Hello, I’m still new to this, but I want to focus on using a RAG and Vector DB to store all my personal and work-related data.
I’m seeking a better understanding of how things work.
I’m interested in covering multiple domains, such as “Sales,” “Marketing,” and “Security.”
I plan to use an embedding model to create embeddings and then store them in a Vector Database. When I interact with my LLM, it should retrieve relevant data based on my prompt and feed this into my LLM query.
For instance:
“What’s the command for xyz?” or “Create me a good offer for xyz.”
As I understand it, there will be a backend semantic search for “Create me a good offer.” Based on similarity, and possibly nearest neighbors, it will provide the LLM with context based on my prompt. The system’s prompt for the LLM will then be based on this information to deliver the best possible answer.
Now, the big question is… when creating my dataset to store in the Vector DB, should I label the dataset with tags like [M] or [S] for sales? This way, when I type my prompt and add the label [S], the semantic search can more accurately determine where to look.
Does this approach make sense, or could it lead to more problems than it solves?

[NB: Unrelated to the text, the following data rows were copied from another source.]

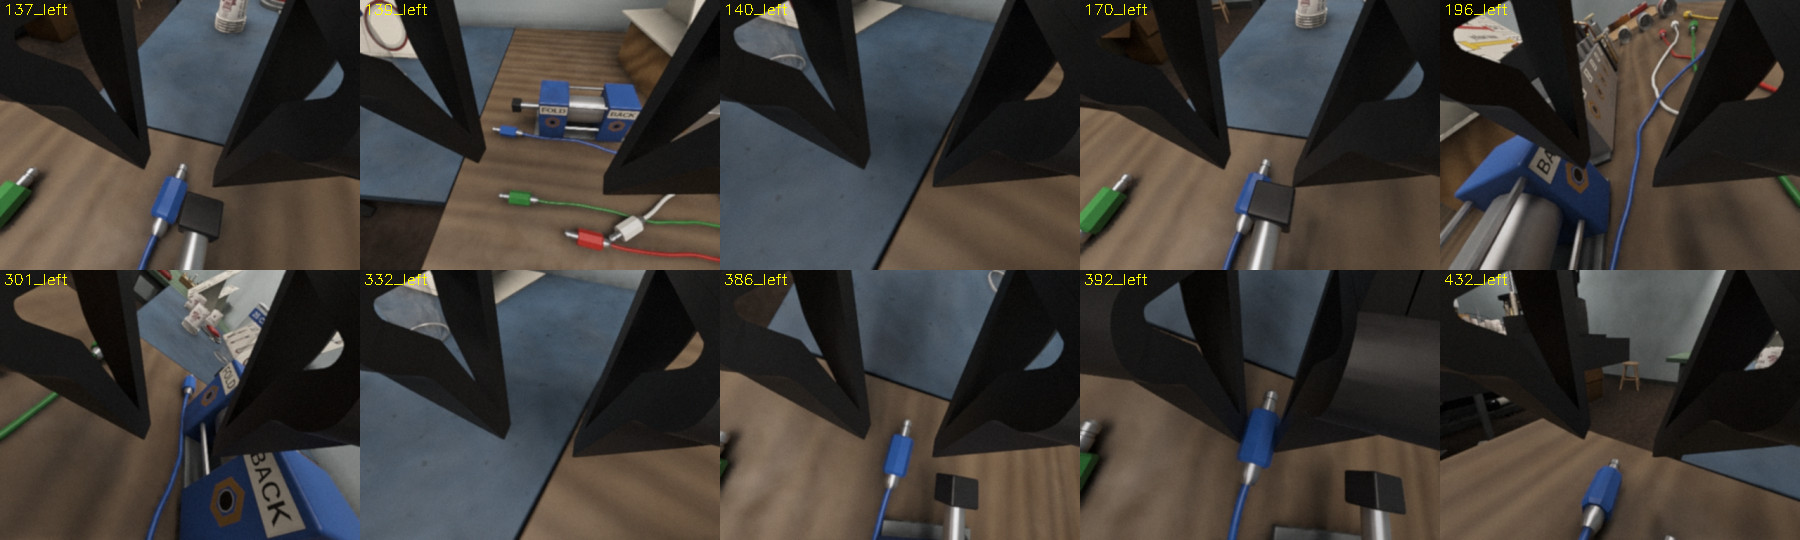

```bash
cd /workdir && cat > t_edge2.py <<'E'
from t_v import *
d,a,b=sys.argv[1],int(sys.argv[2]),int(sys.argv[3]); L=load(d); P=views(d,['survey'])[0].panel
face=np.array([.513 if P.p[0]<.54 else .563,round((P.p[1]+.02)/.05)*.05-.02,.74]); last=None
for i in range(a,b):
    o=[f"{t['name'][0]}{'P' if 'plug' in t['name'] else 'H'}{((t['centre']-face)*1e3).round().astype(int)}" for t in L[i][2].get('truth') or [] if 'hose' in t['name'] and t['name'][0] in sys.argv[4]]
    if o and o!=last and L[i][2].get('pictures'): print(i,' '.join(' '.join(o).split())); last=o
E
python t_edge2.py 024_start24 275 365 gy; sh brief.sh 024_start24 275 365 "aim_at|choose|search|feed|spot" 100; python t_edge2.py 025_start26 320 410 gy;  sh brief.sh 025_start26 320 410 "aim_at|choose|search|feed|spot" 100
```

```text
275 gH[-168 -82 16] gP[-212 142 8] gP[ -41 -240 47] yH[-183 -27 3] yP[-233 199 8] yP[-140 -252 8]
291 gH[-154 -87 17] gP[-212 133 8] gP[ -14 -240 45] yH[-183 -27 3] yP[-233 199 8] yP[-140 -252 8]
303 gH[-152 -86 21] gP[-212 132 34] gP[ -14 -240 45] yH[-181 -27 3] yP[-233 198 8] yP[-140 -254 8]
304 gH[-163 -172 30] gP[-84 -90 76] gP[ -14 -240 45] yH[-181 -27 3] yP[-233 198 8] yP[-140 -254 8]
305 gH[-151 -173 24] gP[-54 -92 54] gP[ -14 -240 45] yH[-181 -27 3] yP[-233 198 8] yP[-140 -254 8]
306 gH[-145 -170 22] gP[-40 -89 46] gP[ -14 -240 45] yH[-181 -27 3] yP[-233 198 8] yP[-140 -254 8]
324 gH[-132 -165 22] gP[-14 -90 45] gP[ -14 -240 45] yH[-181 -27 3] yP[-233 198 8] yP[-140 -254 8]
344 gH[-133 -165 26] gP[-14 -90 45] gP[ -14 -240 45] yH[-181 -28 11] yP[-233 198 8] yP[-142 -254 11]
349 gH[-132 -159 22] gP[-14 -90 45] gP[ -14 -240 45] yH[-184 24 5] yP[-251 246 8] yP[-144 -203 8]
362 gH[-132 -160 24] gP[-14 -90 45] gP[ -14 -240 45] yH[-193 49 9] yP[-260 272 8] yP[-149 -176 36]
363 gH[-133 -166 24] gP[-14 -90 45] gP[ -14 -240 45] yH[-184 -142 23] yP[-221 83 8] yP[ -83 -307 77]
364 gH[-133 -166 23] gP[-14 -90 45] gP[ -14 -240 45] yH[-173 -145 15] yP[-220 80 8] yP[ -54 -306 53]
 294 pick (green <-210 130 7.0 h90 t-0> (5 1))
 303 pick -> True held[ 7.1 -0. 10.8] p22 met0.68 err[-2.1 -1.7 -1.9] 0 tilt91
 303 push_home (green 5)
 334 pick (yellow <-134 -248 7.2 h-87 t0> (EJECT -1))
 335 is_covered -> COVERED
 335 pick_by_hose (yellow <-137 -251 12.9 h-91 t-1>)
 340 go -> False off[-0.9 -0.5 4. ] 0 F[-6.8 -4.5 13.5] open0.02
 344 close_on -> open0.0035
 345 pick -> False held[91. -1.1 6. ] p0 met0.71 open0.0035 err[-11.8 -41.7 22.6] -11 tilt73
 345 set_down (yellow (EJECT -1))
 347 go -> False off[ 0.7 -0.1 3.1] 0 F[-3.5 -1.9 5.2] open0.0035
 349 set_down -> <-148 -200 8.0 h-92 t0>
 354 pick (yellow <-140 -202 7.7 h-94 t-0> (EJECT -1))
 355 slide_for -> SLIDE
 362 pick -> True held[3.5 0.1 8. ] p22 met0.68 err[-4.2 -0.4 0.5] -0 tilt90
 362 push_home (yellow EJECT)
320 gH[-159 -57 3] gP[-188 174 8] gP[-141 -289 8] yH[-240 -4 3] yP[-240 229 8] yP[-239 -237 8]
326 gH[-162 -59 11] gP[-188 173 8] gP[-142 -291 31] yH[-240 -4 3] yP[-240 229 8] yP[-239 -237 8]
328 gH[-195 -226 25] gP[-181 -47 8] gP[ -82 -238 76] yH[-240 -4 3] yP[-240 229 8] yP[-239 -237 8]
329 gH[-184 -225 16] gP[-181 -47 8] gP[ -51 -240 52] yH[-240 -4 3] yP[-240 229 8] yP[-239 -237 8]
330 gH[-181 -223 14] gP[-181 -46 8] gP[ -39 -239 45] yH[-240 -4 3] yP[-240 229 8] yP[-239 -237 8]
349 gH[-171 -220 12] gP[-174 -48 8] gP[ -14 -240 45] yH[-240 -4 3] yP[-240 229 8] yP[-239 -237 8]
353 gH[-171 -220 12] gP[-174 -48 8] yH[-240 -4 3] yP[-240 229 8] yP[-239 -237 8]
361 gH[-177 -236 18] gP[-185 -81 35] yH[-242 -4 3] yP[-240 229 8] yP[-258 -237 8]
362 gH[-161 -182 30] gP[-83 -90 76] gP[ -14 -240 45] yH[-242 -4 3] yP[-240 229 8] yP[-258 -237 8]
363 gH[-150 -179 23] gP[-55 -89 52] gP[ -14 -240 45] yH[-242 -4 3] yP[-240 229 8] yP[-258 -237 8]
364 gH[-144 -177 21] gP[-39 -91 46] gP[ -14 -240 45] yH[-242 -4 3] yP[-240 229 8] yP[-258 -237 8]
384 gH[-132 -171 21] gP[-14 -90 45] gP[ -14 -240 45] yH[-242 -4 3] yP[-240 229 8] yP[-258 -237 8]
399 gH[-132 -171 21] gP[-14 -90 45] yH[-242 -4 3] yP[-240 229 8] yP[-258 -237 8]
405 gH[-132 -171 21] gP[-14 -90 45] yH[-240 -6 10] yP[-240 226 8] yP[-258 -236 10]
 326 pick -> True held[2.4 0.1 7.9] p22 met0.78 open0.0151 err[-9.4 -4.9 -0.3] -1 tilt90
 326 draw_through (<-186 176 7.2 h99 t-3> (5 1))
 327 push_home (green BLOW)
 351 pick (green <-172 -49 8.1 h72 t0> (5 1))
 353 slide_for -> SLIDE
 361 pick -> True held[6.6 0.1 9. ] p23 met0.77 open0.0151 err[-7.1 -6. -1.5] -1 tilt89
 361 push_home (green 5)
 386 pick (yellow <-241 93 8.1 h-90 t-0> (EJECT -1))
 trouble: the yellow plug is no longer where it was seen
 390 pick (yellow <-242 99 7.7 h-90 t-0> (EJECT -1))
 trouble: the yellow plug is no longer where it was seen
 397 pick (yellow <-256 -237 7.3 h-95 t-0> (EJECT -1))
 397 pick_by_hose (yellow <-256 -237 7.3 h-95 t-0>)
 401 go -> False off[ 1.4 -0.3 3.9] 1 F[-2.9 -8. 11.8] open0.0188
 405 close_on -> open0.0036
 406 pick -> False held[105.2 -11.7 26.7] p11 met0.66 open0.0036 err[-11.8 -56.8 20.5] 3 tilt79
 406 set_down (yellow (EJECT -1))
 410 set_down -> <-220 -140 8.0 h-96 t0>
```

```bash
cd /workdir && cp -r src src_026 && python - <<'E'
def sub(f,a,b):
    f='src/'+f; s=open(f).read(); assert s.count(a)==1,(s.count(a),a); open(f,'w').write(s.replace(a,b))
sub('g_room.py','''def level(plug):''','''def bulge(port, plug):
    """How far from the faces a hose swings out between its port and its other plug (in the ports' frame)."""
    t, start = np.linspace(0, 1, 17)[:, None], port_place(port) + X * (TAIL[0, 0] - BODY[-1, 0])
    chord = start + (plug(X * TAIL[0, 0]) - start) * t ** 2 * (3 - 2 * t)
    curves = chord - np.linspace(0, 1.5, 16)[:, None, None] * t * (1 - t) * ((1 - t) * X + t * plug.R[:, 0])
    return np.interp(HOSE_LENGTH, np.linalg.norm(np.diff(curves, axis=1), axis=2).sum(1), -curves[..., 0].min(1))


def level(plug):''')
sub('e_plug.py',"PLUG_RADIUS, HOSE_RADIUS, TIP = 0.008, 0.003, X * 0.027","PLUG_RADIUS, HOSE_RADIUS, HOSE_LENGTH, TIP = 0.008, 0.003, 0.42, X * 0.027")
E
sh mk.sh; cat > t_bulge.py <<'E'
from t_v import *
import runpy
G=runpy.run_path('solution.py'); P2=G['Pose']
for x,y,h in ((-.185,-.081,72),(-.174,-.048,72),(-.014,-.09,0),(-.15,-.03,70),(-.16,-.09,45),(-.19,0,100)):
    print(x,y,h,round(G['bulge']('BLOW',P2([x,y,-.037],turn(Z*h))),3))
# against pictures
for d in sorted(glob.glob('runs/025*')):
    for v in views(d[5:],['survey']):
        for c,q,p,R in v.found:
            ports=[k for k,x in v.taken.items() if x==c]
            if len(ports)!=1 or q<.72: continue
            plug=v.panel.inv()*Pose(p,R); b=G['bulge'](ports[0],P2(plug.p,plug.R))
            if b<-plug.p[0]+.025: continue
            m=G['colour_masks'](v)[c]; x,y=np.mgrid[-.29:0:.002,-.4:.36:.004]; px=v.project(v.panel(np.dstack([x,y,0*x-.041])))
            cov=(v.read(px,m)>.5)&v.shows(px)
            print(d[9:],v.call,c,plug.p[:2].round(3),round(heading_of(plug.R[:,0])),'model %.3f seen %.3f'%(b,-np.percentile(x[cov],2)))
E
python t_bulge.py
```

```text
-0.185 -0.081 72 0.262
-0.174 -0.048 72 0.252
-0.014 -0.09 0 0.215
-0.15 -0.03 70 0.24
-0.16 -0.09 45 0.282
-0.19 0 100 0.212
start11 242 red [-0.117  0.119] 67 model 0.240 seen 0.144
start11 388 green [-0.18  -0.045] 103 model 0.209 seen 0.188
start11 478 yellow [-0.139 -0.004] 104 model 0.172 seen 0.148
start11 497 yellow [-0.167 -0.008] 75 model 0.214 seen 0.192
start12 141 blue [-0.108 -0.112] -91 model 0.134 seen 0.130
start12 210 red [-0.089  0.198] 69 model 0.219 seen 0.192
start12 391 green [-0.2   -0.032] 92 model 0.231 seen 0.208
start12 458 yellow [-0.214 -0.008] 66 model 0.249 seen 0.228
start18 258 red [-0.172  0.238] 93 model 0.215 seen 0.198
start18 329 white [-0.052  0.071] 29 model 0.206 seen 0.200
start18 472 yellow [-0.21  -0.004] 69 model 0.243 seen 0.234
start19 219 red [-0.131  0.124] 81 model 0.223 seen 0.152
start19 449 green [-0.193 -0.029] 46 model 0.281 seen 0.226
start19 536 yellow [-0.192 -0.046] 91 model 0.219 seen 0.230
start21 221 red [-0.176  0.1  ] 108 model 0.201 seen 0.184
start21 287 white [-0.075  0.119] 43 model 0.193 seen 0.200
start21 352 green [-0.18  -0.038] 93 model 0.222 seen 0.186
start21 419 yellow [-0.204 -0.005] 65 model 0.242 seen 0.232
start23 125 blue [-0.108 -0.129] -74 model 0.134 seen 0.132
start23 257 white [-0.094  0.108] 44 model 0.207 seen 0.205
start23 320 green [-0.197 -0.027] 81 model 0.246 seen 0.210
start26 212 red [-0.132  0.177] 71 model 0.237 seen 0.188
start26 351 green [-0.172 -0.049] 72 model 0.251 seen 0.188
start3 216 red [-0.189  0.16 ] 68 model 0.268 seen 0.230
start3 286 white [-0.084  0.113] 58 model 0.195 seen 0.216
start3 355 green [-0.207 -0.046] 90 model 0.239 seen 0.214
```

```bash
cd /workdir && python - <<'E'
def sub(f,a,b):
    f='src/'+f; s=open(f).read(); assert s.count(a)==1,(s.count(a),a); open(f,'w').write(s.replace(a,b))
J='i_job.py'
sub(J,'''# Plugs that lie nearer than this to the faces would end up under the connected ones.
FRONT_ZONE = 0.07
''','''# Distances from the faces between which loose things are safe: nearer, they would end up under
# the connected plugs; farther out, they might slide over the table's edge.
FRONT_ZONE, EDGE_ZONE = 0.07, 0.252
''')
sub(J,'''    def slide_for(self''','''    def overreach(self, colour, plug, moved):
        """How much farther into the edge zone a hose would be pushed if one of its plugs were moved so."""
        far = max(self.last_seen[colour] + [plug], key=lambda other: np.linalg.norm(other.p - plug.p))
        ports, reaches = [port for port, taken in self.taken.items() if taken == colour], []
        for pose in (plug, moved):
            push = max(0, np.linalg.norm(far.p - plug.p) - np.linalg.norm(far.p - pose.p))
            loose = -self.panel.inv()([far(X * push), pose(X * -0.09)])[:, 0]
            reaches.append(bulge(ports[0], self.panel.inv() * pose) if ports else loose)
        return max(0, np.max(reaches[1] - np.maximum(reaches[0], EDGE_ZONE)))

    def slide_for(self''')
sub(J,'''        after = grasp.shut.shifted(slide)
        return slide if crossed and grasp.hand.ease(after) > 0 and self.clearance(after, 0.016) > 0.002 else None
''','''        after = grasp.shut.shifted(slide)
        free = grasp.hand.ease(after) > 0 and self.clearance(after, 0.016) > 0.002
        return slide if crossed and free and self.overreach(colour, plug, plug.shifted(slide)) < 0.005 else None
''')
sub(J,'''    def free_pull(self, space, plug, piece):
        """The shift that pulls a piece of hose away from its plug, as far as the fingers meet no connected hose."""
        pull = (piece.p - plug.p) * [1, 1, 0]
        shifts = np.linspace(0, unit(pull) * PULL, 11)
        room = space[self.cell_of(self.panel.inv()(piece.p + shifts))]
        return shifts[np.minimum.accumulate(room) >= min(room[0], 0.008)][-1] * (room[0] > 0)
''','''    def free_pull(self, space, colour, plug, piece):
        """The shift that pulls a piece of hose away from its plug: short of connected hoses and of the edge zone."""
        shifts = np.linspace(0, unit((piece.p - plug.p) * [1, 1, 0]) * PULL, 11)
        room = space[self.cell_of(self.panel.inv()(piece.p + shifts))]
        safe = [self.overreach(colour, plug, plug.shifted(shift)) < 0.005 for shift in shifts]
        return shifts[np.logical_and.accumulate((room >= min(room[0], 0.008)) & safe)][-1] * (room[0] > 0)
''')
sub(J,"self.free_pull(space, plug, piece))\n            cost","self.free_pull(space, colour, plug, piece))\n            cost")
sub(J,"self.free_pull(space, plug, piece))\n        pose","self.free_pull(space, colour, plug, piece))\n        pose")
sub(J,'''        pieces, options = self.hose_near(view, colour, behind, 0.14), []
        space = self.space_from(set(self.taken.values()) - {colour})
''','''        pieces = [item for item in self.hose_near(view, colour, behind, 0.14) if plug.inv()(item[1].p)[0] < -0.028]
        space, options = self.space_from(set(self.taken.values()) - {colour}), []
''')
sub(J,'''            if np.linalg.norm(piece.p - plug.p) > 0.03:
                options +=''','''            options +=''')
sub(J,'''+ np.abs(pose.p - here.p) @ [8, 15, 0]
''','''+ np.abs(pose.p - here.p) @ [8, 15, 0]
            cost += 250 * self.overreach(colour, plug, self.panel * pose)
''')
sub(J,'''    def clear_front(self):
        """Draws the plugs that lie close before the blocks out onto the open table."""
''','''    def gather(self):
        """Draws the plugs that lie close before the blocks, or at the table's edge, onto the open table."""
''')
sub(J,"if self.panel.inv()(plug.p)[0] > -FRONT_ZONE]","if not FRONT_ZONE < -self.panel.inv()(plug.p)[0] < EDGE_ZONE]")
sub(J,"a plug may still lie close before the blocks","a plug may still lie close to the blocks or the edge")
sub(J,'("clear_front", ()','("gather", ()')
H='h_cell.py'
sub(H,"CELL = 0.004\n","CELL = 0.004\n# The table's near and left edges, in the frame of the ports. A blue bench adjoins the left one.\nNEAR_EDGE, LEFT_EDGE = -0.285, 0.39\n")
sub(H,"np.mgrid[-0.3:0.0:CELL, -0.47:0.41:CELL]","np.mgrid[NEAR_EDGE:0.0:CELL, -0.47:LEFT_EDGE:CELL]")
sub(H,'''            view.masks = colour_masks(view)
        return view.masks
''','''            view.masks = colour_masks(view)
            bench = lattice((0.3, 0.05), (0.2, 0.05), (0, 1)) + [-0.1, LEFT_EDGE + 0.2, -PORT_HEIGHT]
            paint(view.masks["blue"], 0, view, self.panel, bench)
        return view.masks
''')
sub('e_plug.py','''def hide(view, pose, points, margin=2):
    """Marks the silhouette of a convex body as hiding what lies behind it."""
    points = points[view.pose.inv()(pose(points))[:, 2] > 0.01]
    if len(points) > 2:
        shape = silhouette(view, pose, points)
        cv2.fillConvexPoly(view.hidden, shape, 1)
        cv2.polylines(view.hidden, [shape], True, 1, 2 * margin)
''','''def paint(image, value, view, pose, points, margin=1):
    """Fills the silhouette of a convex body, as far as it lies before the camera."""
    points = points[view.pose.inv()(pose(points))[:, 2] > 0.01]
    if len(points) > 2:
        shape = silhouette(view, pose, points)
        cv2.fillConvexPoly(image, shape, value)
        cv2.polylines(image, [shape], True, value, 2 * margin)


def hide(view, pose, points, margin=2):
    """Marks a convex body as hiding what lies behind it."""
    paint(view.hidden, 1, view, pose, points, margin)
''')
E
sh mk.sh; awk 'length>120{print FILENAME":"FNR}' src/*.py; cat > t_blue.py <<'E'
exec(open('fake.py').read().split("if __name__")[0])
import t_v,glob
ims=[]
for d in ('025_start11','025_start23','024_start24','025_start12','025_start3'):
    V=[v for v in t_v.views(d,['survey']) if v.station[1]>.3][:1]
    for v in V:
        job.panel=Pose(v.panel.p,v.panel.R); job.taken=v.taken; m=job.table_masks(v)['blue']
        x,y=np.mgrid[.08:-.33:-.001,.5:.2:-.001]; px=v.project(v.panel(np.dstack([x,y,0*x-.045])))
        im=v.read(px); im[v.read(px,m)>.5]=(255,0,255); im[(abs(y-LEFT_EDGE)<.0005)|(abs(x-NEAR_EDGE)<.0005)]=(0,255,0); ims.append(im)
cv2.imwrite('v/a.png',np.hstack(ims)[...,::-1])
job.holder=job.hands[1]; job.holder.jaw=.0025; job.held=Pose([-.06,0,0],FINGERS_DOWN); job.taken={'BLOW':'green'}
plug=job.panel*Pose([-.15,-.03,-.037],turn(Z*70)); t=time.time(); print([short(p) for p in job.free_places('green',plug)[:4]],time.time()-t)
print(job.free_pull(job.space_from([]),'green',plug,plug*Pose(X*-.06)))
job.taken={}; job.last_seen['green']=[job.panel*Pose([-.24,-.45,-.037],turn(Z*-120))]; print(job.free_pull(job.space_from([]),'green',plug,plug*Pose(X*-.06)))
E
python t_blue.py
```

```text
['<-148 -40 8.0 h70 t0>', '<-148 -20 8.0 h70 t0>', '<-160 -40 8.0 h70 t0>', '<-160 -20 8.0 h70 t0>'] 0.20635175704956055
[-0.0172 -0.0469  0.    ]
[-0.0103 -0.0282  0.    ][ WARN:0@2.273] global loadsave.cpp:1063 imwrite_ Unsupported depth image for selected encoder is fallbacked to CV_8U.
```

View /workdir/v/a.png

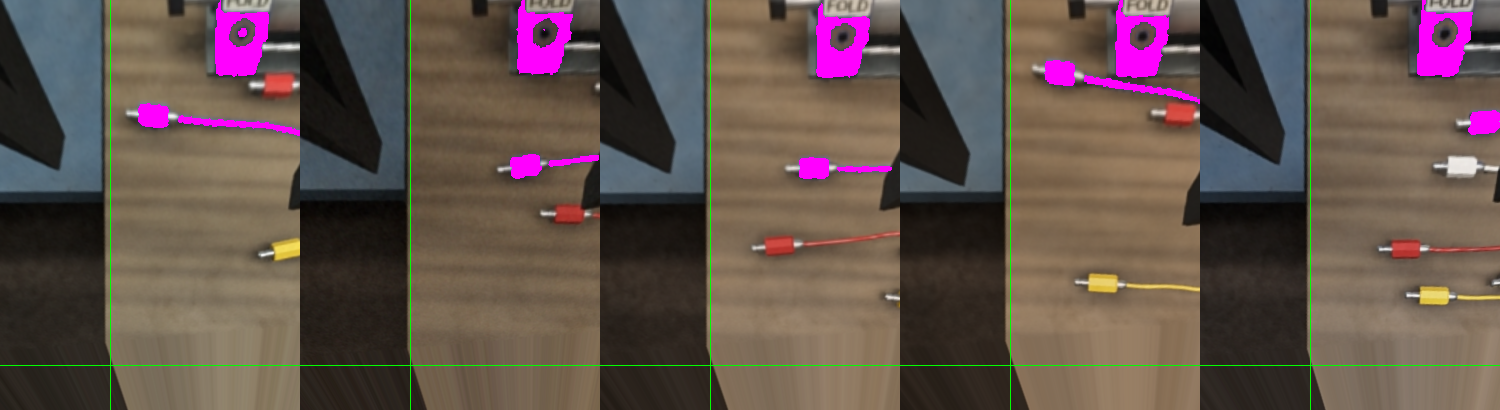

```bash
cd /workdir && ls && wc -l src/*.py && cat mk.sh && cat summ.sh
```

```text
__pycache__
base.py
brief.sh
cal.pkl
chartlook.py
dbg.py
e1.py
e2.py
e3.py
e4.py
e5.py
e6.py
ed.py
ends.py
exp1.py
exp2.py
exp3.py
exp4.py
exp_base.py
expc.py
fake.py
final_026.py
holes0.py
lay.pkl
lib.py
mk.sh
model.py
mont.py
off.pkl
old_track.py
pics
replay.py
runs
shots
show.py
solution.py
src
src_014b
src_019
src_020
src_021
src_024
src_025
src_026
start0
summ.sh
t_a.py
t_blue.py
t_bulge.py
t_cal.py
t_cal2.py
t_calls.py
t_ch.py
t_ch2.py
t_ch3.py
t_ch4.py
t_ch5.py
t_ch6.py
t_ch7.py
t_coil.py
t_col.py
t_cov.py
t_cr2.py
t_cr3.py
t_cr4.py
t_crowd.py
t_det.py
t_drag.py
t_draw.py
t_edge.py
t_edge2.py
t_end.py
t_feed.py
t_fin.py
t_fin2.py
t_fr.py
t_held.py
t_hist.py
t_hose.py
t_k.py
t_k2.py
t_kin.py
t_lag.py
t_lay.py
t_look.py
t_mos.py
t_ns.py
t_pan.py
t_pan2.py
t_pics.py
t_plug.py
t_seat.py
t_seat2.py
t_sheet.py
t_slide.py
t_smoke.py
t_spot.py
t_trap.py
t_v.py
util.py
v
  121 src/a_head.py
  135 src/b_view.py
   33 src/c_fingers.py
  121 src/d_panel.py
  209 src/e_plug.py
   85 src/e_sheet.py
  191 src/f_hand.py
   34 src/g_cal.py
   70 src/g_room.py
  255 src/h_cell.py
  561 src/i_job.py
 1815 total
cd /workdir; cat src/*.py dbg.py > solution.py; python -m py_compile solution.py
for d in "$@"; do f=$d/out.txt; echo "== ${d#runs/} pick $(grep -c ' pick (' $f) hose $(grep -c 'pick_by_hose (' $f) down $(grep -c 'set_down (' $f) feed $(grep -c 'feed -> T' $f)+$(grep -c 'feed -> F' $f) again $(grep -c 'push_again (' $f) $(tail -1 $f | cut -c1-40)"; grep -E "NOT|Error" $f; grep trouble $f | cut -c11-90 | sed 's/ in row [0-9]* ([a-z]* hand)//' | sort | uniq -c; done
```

I mean i asked GPT4 but thas not the same as someone who maybe have some extended knowledge about this.
Thanks!
Couple of key considerations:
Do you always know the “domain” a given query is related to?
Are there cases where documents outside of the domain of the query could be useful?
If you always know and always only care about documents in the domain then I would use a hard filter. If either is fuzzy I would test it out with and without filters and see how that goes. A good embedding model should be able to match only relevant topics without hard filters but depending on the data adding hard filters could be worth it. Make a representative list of queries you might encounter and check the documents being returned.